Un chico le dirigió una sonrisa de complicidad y levantó una de las cajas negras con una exagerada precaución, para tendérsela a otro. En aquel momento ninguno de aquellos Niños tenía nada de extraño o misterioso, salvo que hacían pensar en una representación de music-hall a causa de su semejanza. Por primera vez desde mi regreso era capaz de apreciar que los Niños tenían también "una minúscula". Resultaba también evidente que la visita de Zellaby era una distracción muy apreciada por todos. Le miré mientras los observaba con una sonrisita en la comisura de sus labios. Era imposible asociar a los Niños, tal como los veía ahora, con una idea de peligro. Tenía la confusa sensación de que aquellos chiquillos no podían ser esos Niños... en absoluto. Que todas las teorías, los temores, las amenazas, correspondían a otro grupo de Niños completamente distinto. Era realmente difícil atribuirles la destrucción del vigoroso jefe de policía, que tanto había alterado a Bernard. Era apenas creíble que hubieran podido formular un ultimátum que debía ser tomado tan en serio que sería sometido a las más altas esferas del gobierno.
—Espero que los espectadores sean numerosos —dijo Zellaby, medio afirmando, medio preguntando.
—Oh, sí, señor Zellaby —le aseguró uno de los chicos—. Estaremos todos. Excepto Wilfred, por supuesto. Está en la enfermería.
—Ah, sí —dijo Zellaby—. ¿Cómo se encuentra?
—Su espalda sigue doliéndole, pero le han sacado todos los perdigones, y el doctor dice que saldrá con bien —dijo el chico.
La confusión de mis sentimientos aumentó. Cada vez hallaba más difícil creer que no hubiéramos sido todos nosotros engañados de alguna manera con una incomprensión total de los Niños, por un lado, y que por otro el Zellaby que estaba ahora a mi lado fuera el mismo Zellaby que, aquella mañana, había hablado de "un peligro oscuro, primitivo".
La última caja salió del coche.

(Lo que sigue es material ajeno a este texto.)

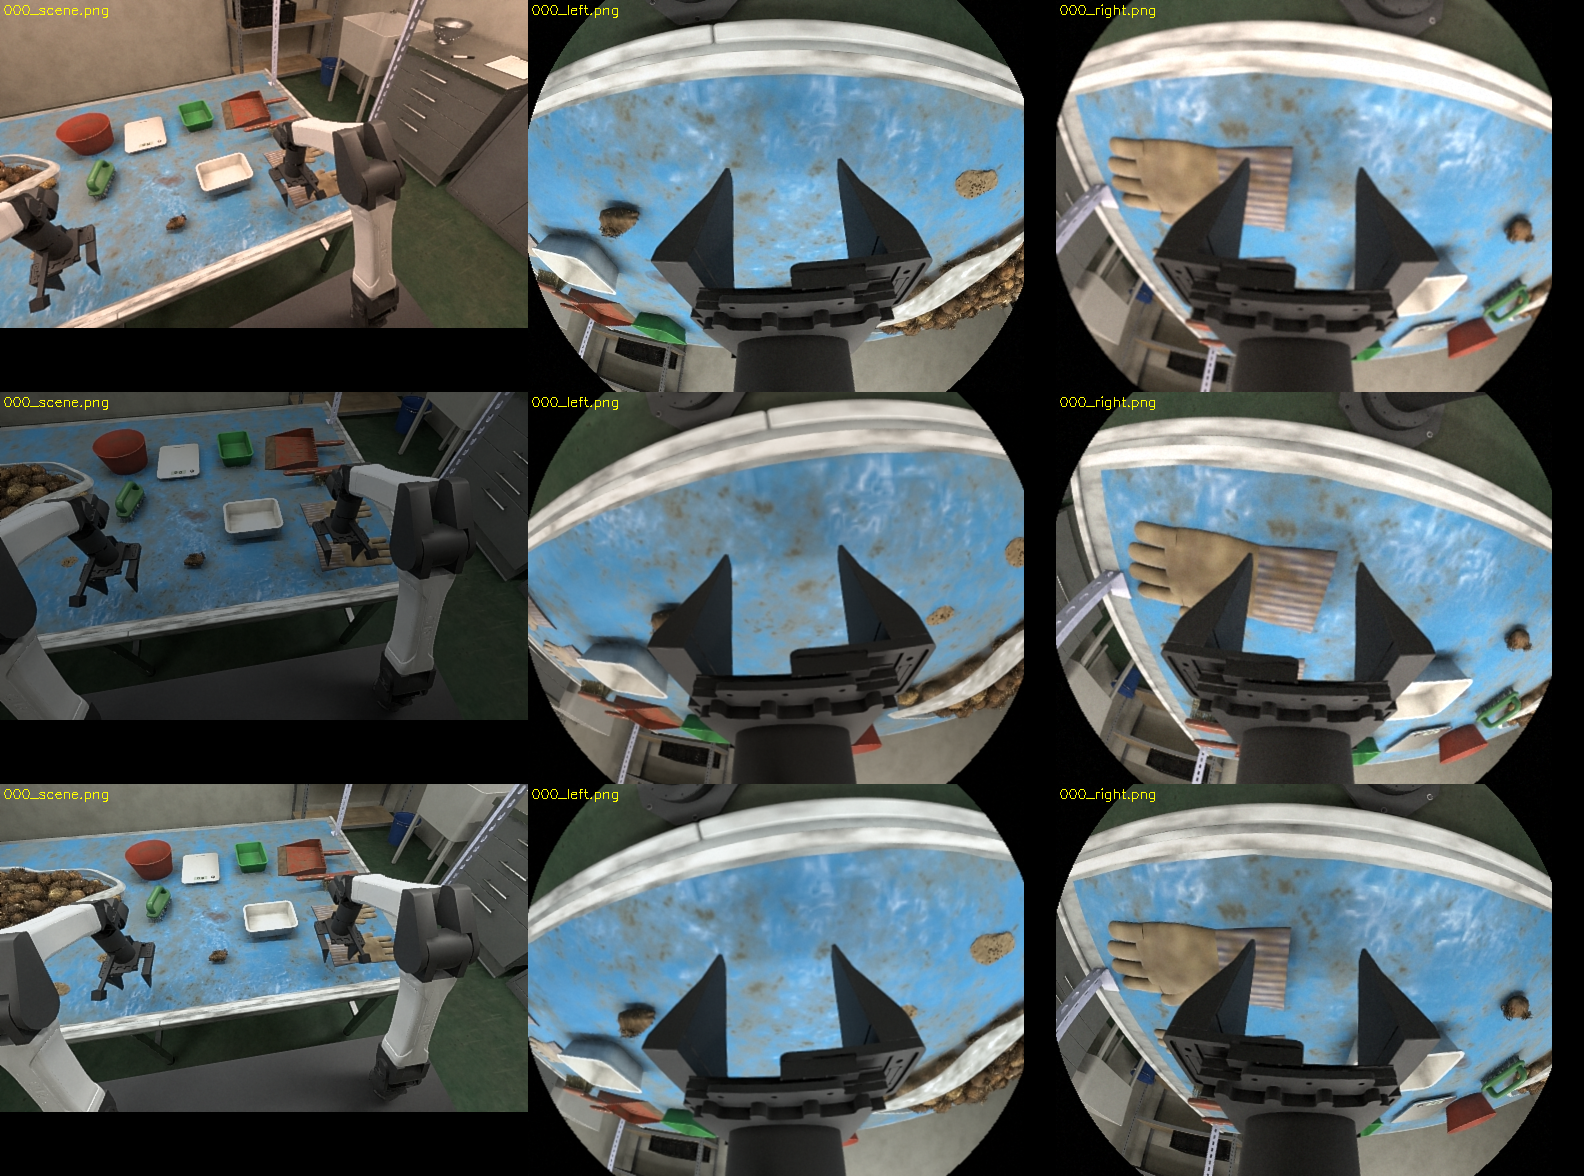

Recordé que estaba ya allá cuando comenzamos a cargar las demás. Era visiblemente muy pesada, ya que tenía que ser llevada por dos chicos a la vez. Zellaby los contempló atentamente mientras subían la escalera, y luego se giró hacia mí.
—Muchas gracias por tu ayuda —dijo, como si me despidiera.
Me sentía decepcionado. Aquel nuevo aspecto de los Niños me intrigaba; había decidido asistir a la conferencia y estudiarlos mientras estaban allí relajados, todos juntos, como niños con una n minúscula.
Era algo que podía leerse claramente en mi cara, y Zellaby lo notó.
—Pensaba pedirte que te quedaras —explicó—. Pero debo confesar que Anthea me inquieta esta tarde. Se preocupa, ya sabes. Siempre ha experimentado un cierto temor hacia los Niños, y los últimos días la han alterado mucho más de lo que quiere dar a entender. Creo que será mejor que no esté sola. Debo decirte que esperaba que tú, como amigo... Sería tan estupendo que...
—Por supuesto, claro —dije—. Perdona que no pensara en ello por mí mismo. Estaré encantado.